One wonders, would the law student and his friends been able to muster a second line of defense with a more skilled taqiyyist?

The whole point and value of the AIM, however, would render such questions and concerns obsolete. Armed with the AIM, anyone could go to any Q-&-A anywhere, and challenge and refute virtually all of the points and counterpoints uttered by any Islam Apologist (whether a Muslim or a PC defender of Islam).

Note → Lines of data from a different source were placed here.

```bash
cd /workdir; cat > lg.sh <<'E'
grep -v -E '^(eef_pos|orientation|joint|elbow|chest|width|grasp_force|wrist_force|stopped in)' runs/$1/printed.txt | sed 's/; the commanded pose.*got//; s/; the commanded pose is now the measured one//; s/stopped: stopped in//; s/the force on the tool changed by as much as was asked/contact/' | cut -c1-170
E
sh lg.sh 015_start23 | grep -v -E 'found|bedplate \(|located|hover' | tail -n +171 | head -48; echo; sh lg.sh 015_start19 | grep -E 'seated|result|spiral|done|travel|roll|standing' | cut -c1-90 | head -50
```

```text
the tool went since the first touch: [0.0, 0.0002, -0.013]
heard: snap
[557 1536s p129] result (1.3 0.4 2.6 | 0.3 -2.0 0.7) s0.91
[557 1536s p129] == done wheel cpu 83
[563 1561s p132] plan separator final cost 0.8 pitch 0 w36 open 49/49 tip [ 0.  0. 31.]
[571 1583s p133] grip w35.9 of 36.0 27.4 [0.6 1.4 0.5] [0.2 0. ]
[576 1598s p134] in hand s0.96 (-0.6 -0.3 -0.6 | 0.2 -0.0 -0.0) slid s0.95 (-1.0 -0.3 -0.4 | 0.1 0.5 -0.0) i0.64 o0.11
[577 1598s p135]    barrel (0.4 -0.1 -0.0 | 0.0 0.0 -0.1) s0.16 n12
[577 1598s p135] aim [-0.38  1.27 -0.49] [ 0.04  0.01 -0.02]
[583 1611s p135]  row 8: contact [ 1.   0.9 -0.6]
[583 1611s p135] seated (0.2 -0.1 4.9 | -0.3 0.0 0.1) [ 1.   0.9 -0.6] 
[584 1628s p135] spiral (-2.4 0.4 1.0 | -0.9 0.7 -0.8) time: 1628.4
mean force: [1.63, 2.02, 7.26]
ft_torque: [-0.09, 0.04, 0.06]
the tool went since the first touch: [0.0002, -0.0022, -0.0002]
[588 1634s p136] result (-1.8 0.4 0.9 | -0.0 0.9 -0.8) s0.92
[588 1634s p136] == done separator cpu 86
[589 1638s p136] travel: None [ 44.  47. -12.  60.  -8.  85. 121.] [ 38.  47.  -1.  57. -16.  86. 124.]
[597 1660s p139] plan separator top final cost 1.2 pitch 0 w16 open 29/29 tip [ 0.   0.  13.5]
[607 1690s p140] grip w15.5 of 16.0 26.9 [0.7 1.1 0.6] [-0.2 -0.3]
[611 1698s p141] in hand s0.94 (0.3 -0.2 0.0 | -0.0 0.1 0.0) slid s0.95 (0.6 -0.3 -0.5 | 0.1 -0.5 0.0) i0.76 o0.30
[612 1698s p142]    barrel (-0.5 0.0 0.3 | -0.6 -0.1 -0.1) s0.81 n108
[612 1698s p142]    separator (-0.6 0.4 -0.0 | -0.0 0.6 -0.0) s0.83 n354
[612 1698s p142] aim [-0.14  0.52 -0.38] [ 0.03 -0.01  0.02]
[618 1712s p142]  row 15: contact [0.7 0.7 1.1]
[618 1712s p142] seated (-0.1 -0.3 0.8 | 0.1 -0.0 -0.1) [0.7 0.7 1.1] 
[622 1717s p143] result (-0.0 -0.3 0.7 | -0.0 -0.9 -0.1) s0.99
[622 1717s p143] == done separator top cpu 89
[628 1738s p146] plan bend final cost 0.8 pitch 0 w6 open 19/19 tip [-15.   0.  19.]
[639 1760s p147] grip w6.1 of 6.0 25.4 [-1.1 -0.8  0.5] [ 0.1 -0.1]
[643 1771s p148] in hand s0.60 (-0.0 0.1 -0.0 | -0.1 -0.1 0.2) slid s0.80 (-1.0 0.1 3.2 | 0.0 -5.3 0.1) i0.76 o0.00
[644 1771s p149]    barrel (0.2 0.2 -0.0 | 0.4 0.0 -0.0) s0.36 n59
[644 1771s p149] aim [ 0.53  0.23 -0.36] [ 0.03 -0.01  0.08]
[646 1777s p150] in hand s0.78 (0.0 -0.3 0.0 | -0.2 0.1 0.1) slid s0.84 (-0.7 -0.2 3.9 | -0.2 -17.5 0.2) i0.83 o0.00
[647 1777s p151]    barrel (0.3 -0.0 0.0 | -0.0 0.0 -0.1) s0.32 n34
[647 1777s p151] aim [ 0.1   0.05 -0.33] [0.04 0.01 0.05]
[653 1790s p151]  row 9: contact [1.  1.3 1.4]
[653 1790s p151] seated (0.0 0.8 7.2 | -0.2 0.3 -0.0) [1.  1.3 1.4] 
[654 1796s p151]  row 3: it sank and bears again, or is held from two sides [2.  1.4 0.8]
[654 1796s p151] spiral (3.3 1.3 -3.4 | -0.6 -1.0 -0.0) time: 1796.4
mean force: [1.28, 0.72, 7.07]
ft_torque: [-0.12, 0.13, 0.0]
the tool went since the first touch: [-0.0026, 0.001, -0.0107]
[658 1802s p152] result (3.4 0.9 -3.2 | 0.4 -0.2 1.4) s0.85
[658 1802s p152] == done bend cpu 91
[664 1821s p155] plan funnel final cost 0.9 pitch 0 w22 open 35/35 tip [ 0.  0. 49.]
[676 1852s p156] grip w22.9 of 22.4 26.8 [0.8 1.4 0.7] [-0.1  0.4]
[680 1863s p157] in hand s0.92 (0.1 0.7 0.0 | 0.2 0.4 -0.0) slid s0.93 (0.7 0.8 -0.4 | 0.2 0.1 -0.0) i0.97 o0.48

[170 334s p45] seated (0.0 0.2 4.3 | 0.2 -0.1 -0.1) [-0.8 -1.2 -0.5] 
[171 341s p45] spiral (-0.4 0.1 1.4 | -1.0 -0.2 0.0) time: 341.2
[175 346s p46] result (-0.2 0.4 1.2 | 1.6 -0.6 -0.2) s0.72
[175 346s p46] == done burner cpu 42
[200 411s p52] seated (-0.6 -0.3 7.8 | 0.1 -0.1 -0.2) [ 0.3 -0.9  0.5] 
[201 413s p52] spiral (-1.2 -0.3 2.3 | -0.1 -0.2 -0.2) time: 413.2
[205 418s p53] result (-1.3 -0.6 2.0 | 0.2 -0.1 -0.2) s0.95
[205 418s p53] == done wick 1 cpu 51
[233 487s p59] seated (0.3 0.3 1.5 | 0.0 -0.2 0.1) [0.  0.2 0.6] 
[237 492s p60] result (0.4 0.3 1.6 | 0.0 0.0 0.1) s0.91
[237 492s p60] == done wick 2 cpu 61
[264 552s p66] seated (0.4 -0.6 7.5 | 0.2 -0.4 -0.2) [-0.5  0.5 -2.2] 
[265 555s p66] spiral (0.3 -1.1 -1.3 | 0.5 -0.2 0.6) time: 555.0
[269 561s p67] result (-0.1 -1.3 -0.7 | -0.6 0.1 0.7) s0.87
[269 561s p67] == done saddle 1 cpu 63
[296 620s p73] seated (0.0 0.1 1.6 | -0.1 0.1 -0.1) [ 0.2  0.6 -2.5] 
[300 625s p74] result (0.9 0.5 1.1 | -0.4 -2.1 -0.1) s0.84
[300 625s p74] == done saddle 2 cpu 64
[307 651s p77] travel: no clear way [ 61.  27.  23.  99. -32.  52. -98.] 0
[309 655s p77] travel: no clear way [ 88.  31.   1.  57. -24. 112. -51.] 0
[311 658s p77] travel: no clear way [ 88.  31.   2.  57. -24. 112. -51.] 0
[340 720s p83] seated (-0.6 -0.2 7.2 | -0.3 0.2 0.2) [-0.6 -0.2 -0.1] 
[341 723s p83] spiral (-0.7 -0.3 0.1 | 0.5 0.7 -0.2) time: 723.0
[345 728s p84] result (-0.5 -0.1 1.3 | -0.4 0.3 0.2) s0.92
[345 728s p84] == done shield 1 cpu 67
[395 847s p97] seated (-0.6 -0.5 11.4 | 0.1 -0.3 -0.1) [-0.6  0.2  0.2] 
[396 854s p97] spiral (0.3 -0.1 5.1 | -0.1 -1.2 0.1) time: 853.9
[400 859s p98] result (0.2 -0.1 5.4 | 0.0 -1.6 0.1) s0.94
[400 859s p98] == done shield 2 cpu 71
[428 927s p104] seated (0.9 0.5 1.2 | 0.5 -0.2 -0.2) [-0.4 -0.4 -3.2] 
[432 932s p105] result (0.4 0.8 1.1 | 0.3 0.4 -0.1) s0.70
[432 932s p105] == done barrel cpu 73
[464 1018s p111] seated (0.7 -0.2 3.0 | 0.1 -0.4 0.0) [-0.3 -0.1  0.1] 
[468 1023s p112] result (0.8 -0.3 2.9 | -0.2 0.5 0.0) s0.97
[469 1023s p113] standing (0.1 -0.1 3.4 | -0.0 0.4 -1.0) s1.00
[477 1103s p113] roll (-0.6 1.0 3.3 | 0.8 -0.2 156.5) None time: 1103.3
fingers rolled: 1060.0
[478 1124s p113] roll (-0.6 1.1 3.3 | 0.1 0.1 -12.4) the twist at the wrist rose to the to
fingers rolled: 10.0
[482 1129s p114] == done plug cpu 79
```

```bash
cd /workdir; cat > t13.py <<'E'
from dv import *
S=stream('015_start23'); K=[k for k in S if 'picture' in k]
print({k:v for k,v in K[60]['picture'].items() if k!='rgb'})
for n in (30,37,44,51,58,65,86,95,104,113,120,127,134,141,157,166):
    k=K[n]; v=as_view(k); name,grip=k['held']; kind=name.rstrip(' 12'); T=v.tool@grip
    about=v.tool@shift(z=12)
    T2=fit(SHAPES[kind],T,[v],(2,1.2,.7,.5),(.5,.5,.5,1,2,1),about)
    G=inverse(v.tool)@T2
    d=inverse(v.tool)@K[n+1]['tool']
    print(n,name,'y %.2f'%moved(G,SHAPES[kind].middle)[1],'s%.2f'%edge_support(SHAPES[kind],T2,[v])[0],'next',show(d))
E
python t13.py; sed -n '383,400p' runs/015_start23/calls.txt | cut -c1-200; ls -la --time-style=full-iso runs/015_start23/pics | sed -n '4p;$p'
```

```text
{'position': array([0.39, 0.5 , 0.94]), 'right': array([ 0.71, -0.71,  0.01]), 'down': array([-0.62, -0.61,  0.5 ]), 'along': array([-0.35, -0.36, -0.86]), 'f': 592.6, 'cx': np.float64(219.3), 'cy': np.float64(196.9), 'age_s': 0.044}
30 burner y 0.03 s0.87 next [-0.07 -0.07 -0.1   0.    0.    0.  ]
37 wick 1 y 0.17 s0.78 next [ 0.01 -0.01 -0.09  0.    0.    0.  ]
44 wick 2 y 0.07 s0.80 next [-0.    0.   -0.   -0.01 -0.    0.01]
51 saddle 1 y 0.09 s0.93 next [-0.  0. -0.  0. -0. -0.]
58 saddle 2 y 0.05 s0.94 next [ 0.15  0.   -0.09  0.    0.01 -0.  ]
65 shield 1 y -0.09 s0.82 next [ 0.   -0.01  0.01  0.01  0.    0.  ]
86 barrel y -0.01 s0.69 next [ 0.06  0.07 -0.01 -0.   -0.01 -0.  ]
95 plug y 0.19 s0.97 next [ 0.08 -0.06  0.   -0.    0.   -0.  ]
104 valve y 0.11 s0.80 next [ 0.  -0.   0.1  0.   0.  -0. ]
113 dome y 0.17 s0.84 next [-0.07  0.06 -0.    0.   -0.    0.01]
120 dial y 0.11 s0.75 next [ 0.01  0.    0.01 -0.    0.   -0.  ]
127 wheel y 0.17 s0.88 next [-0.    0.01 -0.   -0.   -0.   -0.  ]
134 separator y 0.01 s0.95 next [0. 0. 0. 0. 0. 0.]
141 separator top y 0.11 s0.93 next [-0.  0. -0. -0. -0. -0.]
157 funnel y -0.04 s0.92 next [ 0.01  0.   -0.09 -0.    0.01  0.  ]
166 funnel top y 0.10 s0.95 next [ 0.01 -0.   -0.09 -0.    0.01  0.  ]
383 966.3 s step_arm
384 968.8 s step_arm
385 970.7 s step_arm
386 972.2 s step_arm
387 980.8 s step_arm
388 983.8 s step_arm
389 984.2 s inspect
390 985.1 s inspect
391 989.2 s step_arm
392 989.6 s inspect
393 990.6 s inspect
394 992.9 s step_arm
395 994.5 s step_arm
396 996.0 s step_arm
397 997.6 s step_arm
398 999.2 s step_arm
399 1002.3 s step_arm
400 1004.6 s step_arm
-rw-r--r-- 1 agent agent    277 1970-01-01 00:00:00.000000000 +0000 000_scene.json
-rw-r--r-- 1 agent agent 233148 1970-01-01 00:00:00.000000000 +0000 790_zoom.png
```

Of course, "arming" oneself with the AIM would require familiarizing oneself with the contents of the AIM first: in real-time confrontations with Islam Apologists, one must have studied the AIM beforehand. But while this entails some labor and time, it is minuscule compared with the vast amount of labor and time it takes to go slogging through the bewildering jungle of too much information out there about Islam that is our current predicament. And after that circumscribed amount of time and labor one would invest in the AIM, it would pay off: one would have at one's fingertips virtually all of the requisite points and counterpoints to refute and expose any Islam Apologist who dares to rear his or her head in any venue -- whether in a casual conversation in a cafe or at a family dinner, whether in an Internet discussion forum or chat room, whether at a Q-&-A session following a public speaker's presentation, whether in letters to editors or congressmen, whether in public debates with Islam Apologists on the Internet, the radio, television or before live audiences; or whether, God willing the public awareness reaches this point soon, in Congressional testimonies or International conferences on the subject.